14. JURISDICTION - VENUE
This Agreement and all questions relating to its validity, interpretation, performance, and
enforcement shall be government and construed in accordance with the laws of the State of
California. This Agreement has been executed and delivered in the State of California and the
validity, interpretation, performance, and enforcement of any of the clauses of this Agreement
shall be determined and governed by the laws ofthe State of California. Both parties further
agree that Orange County, California, shall be the venue for any action or proceeding that may
be brought or arise out of, in connection with or by reason of this Agreement.
15. PROFESSIONAL LICENSES
Consultant shall, throughout the term of this Agreement, maintain all necessary licenses,
permits, approvals, waivers, and exemptions necessary for the provision ofthe services
hereunder and required by the laws and regulations of the United States, the State of California,
the City of Santa Ana and all other governmental agencies.
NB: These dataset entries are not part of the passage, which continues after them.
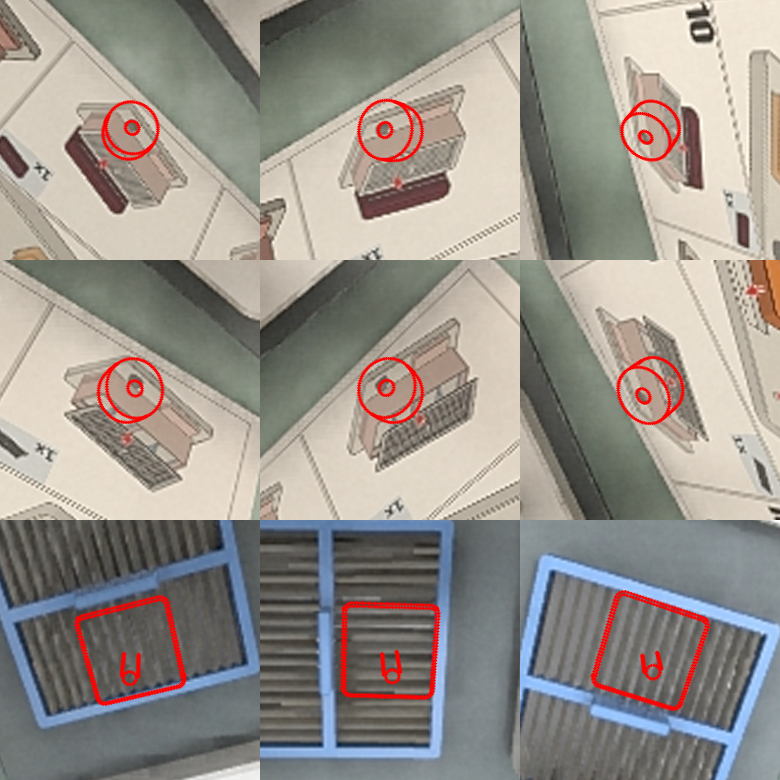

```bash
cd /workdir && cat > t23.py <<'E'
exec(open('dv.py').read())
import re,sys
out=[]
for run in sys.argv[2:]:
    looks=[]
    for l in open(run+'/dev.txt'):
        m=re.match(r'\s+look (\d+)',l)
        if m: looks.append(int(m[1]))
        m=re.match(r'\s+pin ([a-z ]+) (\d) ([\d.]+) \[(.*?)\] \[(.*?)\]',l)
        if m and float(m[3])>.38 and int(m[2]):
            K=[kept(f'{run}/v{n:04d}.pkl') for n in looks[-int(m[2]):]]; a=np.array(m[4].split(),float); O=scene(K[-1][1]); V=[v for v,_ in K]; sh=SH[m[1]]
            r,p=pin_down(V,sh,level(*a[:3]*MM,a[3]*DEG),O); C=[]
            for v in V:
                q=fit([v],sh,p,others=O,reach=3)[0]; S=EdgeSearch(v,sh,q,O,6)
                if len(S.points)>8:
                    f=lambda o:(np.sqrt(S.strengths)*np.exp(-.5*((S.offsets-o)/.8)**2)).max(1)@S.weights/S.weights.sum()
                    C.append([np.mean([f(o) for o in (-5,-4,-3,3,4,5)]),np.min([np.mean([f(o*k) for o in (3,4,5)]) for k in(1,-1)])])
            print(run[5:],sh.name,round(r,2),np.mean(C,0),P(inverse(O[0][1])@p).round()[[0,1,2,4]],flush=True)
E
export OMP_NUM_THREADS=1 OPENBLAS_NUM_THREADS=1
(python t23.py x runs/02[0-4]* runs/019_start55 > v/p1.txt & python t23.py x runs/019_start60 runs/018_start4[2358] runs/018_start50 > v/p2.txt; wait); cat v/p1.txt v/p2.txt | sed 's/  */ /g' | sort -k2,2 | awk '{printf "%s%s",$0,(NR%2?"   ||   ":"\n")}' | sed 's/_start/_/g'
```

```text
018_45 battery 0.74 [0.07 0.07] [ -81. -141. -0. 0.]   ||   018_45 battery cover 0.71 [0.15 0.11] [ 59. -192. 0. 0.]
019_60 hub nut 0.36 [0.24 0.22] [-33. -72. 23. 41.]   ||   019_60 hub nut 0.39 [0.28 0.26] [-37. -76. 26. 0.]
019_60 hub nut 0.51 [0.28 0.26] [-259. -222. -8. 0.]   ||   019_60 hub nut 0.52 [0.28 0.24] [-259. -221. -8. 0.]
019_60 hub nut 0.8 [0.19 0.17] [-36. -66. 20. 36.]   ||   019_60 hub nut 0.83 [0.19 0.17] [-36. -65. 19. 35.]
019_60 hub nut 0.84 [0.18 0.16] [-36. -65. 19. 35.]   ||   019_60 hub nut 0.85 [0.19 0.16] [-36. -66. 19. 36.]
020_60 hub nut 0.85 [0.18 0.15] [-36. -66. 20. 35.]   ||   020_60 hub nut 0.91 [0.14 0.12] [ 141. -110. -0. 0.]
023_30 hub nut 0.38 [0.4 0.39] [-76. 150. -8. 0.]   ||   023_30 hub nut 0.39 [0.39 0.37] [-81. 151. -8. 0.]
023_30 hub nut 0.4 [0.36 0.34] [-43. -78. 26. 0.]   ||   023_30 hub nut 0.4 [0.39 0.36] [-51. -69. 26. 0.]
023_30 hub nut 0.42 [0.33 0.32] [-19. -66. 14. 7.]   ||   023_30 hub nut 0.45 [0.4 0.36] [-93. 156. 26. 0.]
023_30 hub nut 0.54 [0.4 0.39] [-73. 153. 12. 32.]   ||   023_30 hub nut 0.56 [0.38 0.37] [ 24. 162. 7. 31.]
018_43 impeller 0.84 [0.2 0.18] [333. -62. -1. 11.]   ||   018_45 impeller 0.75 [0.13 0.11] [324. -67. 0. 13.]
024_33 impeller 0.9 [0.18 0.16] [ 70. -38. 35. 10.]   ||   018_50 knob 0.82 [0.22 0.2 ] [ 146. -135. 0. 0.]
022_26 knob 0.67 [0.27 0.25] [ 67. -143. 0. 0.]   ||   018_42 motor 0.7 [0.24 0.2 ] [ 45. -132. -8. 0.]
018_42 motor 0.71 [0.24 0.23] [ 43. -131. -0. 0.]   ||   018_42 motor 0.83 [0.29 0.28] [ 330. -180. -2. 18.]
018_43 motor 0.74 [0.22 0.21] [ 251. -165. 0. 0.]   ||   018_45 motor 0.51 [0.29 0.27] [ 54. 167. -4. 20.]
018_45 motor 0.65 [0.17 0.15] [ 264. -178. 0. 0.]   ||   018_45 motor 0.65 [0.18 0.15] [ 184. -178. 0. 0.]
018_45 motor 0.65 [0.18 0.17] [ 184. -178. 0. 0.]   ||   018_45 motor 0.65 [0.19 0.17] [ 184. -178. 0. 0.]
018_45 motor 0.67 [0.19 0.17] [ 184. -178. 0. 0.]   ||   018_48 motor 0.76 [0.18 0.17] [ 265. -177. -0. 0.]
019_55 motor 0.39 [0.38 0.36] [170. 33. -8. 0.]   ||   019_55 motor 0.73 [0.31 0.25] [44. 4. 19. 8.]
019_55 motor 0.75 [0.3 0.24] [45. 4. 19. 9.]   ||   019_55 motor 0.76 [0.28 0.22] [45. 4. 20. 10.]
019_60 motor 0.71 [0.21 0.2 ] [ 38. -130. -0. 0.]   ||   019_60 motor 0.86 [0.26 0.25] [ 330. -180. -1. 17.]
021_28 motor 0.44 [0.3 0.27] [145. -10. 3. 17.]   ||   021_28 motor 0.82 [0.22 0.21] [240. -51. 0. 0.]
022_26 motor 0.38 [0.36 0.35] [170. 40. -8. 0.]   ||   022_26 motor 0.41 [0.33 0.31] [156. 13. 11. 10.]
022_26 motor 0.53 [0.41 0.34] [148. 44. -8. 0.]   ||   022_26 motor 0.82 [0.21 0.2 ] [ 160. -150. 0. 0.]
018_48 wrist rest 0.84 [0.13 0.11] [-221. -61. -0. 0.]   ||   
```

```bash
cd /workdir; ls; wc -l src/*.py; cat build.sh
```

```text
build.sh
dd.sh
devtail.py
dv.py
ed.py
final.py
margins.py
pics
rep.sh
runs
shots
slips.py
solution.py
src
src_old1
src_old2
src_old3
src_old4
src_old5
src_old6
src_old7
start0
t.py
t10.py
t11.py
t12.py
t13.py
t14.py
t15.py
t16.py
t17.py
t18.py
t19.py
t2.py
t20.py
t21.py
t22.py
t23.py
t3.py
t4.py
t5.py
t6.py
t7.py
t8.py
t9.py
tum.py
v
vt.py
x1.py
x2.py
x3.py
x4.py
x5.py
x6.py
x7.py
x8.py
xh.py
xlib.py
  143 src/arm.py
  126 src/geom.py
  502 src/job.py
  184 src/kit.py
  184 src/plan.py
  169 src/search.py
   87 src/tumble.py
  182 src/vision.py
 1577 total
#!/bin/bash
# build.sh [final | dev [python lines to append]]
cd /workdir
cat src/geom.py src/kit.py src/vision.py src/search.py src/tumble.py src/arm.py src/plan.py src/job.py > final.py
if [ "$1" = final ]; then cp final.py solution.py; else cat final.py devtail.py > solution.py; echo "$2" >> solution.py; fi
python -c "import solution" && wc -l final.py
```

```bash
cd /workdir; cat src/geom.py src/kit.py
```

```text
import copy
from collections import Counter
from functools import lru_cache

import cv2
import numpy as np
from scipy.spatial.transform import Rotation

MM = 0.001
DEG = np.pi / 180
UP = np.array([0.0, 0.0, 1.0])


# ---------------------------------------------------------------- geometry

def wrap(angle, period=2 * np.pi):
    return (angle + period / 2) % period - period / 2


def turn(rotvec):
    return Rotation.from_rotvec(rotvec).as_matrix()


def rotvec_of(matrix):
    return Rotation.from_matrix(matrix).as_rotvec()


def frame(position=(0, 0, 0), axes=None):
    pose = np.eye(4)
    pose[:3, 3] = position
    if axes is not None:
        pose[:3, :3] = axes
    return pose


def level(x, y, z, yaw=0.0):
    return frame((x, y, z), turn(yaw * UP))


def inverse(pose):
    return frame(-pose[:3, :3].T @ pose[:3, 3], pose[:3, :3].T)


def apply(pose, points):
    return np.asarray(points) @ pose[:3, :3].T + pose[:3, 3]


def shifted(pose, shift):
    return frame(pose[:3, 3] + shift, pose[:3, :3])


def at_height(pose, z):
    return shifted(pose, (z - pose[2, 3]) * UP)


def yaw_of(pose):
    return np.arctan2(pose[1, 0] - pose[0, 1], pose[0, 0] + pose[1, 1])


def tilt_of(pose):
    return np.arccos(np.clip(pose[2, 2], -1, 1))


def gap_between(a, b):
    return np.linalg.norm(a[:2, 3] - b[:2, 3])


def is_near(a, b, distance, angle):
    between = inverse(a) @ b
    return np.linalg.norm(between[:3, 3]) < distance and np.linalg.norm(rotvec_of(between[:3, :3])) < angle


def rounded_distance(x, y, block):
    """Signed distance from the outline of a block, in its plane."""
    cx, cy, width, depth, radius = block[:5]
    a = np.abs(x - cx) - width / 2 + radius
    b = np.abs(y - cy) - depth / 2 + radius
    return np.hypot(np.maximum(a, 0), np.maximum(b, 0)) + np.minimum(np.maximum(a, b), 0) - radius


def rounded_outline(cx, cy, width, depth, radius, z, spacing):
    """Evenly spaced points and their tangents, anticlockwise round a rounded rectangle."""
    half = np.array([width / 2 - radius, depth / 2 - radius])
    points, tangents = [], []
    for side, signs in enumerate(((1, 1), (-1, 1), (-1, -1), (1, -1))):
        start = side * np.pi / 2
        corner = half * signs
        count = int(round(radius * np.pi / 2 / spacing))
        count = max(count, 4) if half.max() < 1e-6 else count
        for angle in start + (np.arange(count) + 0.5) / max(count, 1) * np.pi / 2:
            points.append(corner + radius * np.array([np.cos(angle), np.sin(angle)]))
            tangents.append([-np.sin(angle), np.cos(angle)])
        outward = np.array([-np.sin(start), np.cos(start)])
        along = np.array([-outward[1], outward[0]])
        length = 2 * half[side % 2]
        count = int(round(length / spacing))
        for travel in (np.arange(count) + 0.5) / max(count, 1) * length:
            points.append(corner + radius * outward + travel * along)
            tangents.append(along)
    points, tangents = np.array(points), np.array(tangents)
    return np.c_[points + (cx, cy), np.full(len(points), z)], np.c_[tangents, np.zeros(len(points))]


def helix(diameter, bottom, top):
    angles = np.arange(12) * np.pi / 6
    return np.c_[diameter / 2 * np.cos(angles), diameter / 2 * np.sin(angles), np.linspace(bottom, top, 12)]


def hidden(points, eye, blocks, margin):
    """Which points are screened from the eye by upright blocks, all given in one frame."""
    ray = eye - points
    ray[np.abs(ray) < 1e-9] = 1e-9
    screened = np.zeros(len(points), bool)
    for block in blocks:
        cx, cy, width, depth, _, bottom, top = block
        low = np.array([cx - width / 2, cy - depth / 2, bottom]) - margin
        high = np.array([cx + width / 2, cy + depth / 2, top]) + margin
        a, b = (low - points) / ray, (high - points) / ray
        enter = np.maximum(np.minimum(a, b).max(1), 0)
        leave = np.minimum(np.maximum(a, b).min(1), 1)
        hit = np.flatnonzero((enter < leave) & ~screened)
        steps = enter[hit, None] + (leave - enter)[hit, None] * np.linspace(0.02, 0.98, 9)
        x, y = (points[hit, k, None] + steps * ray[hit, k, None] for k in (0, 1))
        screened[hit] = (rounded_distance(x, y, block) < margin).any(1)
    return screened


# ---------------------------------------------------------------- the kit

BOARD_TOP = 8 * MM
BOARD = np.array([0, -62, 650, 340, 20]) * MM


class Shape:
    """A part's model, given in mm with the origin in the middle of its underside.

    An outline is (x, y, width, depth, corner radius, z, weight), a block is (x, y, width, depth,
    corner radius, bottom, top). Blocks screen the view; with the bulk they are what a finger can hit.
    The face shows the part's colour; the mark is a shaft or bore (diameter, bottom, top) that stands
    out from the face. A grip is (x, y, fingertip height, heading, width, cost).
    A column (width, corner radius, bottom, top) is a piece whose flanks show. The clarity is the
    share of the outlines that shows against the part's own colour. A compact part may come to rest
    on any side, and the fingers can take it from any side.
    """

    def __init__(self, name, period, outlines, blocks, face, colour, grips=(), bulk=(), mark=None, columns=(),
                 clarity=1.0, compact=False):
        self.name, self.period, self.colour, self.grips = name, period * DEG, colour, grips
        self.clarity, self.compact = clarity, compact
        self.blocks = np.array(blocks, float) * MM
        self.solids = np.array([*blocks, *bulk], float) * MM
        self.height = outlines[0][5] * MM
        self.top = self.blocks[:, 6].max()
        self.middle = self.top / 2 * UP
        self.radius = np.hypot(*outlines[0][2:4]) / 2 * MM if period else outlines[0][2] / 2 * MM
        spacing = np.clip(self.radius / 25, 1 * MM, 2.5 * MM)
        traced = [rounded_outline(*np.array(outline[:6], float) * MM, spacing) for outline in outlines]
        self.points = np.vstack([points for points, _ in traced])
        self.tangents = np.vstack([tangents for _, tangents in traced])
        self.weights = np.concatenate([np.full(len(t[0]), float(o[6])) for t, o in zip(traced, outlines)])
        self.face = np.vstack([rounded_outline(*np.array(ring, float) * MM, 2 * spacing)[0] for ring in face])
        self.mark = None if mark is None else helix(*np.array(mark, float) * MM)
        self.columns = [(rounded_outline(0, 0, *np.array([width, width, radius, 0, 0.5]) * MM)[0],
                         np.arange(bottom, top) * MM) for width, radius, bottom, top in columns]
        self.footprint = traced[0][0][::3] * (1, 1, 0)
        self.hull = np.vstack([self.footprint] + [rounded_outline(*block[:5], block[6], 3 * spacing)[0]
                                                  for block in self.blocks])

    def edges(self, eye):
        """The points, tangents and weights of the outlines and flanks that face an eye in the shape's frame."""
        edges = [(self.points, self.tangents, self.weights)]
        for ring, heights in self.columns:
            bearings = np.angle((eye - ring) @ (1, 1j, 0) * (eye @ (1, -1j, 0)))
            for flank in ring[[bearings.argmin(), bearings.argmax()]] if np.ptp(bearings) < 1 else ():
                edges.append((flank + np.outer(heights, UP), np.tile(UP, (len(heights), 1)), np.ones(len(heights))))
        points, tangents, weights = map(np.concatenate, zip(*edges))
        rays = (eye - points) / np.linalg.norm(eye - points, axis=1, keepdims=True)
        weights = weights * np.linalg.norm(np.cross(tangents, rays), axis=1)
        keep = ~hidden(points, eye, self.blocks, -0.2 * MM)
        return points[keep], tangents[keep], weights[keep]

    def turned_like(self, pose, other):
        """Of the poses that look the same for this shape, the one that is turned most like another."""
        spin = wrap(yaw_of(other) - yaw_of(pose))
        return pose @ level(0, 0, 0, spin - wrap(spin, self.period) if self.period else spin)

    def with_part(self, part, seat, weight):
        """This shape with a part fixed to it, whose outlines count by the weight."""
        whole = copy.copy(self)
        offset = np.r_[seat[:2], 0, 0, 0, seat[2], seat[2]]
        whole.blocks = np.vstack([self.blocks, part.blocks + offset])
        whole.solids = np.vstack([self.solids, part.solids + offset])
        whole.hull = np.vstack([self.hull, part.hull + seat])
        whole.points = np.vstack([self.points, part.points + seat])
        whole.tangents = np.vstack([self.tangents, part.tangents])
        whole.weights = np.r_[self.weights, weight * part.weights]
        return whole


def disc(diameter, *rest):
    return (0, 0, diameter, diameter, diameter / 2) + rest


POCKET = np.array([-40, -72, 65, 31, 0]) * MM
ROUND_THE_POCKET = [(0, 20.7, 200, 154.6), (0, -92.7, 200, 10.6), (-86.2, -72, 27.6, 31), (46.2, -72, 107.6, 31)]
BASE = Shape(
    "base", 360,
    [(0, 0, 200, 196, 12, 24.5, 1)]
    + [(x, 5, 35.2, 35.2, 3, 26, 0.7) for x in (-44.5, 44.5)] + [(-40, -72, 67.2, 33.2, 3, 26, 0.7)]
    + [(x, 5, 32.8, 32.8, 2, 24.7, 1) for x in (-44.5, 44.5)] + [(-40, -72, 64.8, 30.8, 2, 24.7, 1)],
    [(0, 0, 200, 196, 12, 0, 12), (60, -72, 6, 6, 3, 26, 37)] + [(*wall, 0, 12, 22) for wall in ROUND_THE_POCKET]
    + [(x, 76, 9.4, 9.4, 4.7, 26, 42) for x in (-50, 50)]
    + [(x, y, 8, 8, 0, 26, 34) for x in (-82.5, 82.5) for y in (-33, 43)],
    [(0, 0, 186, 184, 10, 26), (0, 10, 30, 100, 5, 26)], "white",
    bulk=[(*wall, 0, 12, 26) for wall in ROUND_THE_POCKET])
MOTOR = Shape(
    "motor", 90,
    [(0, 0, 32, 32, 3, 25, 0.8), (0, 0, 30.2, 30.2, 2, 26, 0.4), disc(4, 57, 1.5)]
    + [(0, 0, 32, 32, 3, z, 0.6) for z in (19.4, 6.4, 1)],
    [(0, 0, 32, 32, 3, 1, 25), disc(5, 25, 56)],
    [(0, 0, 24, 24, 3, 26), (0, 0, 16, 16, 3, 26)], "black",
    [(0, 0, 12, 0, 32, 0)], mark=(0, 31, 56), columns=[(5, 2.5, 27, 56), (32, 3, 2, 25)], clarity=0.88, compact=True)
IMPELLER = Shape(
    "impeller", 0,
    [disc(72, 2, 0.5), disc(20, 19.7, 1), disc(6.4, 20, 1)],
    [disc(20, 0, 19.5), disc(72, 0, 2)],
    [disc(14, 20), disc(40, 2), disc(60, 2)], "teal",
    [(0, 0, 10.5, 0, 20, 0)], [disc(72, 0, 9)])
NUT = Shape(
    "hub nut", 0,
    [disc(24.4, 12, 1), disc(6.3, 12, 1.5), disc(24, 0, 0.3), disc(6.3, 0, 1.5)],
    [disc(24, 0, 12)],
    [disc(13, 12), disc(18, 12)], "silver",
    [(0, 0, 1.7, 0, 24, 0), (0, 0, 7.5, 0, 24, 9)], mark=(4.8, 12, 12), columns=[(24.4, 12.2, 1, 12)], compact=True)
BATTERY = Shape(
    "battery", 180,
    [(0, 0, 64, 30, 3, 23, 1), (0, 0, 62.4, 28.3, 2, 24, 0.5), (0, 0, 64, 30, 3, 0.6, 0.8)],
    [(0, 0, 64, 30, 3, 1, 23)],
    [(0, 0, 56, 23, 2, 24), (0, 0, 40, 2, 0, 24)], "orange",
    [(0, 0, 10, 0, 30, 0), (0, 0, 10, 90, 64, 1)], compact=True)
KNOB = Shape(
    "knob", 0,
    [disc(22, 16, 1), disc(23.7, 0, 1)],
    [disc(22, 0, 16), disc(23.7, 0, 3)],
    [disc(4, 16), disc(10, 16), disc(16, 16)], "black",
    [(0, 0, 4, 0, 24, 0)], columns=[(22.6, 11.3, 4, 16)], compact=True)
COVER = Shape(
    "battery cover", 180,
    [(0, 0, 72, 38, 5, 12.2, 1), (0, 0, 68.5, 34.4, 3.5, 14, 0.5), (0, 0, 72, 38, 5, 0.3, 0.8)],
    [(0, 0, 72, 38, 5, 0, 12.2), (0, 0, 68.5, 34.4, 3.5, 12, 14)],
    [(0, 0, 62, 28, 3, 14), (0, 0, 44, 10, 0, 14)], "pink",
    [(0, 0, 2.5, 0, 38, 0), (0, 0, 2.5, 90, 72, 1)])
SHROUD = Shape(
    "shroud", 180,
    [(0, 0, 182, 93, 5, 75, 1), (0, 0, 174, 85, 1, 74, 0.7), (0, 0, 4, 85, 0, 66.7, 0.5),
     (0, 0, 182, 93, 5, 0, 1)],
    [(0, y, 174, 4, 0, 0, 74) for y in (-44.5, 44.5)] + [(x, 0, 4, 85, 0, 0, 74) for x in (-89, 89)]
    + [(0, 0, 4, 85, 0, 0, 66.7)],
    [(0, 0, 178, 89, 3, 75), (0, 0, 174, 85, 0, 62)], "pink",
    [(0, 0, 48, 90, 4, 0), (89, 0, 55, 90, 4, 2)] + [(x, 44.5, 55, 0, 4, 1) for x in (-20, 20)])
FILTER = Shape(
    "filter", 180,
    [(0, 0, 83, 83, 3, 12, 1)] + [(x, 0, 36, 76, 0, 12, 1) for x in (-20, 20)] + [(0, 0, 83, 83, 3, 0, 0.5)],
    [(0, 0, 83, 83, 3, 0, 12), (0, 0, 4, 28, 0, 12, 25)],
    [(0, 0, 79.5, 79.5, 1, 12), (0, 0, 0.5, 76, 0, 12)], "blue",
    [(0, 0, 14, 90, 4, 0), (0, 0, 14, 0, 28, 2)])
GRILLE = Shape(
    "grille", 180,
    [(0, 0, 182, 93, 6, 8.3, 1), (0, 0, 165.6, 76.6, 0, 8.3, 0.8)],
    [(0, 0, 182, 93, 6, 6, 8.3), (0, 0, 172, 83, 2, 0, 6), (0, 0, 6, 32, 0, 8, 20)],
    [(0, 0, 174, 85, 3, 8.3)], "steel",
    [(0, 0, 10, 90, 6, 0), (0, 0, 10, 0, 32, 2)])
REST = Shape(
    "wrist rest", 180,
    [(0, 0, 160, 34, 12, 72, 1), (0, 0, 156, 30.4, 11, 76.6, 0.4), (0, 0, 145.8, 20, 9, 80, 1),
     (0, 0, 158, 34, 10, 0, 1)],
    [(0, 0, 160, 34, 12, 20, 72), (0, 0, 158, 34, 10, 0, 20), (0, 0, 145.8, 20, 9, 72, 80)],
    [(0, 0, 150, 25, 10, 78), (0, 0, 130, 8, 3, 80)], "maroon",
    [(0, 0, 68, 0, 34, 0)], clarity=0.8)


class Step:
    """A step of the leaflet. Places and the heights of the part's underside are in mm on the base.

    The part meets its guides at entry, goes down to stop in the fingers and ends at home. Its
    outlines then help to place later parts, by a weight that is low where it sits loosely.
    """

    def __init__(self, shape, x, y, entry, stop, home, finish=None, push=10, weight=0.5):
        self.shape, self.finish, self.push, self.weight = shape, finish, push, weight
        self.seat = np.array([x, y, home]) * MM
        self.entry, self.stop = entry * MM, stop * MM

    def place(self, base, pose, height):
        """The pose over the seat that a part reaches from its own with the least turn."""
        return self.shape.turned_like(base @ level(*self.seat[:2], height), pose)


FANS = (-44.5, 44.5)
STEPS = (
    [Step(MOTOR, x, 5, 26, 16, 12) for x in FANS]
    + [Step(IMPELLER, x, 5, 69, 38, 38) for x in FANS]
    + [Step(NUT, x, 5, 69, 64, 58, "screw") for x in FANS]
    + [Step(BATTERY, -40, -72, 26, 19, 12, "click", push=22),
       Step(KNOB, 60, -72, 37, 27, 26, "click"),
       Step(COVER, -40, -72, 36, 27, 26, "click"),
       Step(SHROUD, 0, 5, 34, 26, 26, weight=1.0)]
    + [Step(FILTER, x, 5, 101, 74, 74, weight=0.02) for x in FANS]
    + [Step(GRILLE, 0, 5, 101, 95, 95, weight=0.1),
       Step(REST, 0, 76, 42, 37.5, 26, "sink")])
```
Consultant shall notify the City
immediately and in writing of her inability to obtain or maintain such permits, licenses,
approvals, waivers, and exemptions. Said inability shall be cause for termination of this
Agreement.
16. MISCELLANEOUS PROVISIONS
a. Each undersigned represents and warrants that its signature hereinbelow has the power,
authority and right to bind their respective parties to each of the terms of this Agreement, and shall
indemnify City fully, including reasonable costs and attorney's fees, for any injuries or damages to
City in the event that such authority or power is not, in fact, held by the signatory or is withdrawn.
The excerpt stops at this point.